Our final deal of the week transports us to a very different kind of setting. The Mists of Akuma bundle is now available, offering a massive collection of Eastern fantasy, noir, and steampunk roleplaying material for your 5e campaigns. Set in the world of Soburin, the setting explores a continent that has overthrown technologically advanced occupiers and restored the Masuto Imperial Dynasty. However, the divided prefectures now war among themselves while facing an even greater apocalyptic threat: the supernatural, corrupting Mists of Akuma that transform the living into bloodthirsty undead oni.

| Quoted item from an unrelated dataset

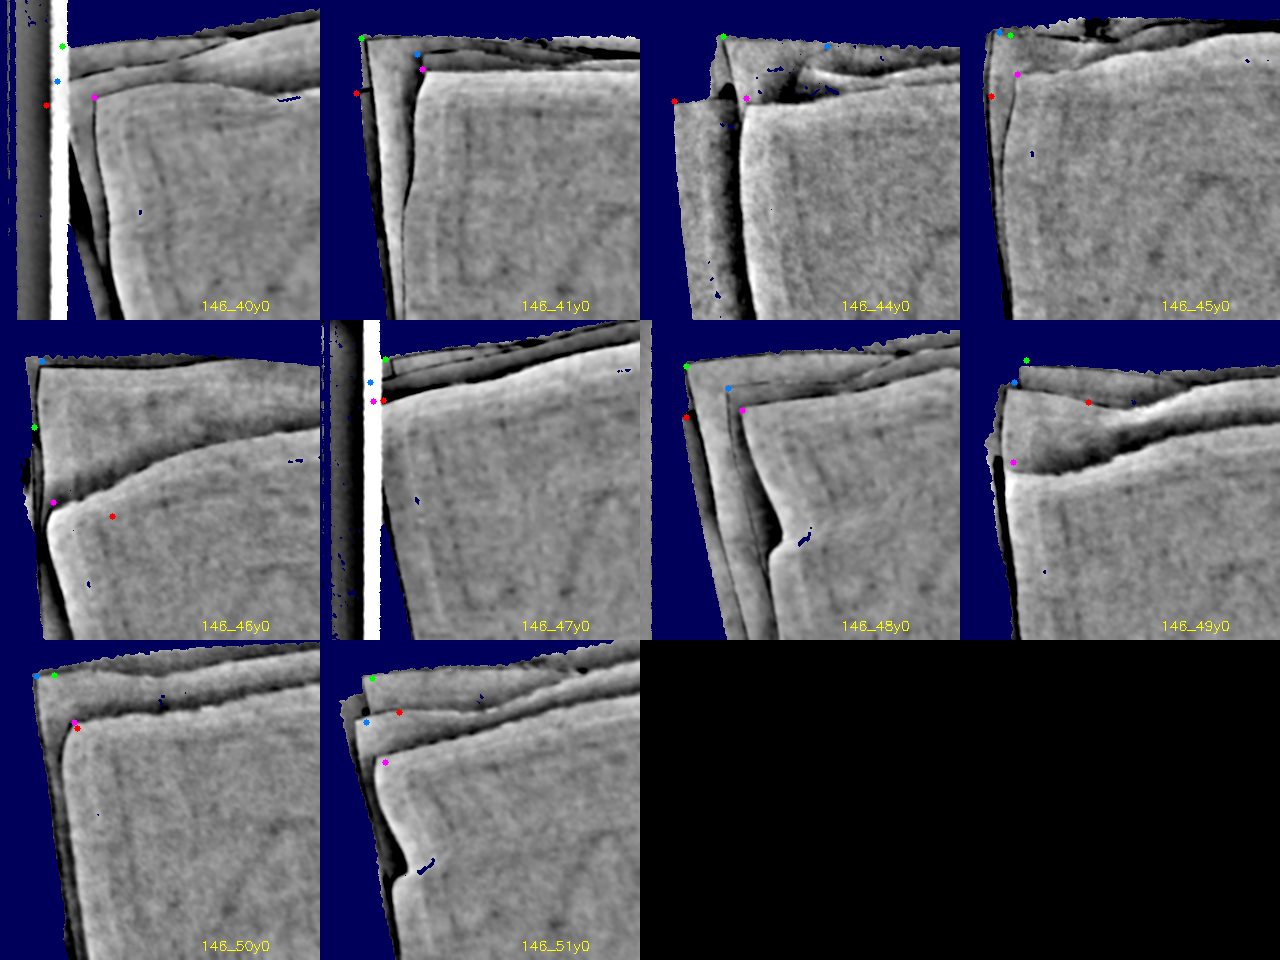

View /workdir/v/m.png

This bundle provides an incredible wealth of content, including both the original 2014 rules version and the Anniversary Edition updated for the 2024 5e ruleset. It expands the core rules with fifteen diverse new lineages, including hengeyokai shapeshifters and steam-augmented automatons, along with two dozen unique class subtypes like clockwork adepts, gun priests, and warlocks of the Enigmatic Eye. The setting introduces two new unique ability scores: Dignity, representing your social status, and Haikotu, measuring your fall from virtue and corruption by the Mists. The starter collection gives you the core campaign books and primers, while the bonus tier adds massive sandbox campaigns like Imperial Matchmaker and two complete adventure paths. If you want to investigate factional conspiracies in back alleys or battle foes wielding forbidden technologies in a richly detailed, highly unique world, this is an absolute steal of a bundle.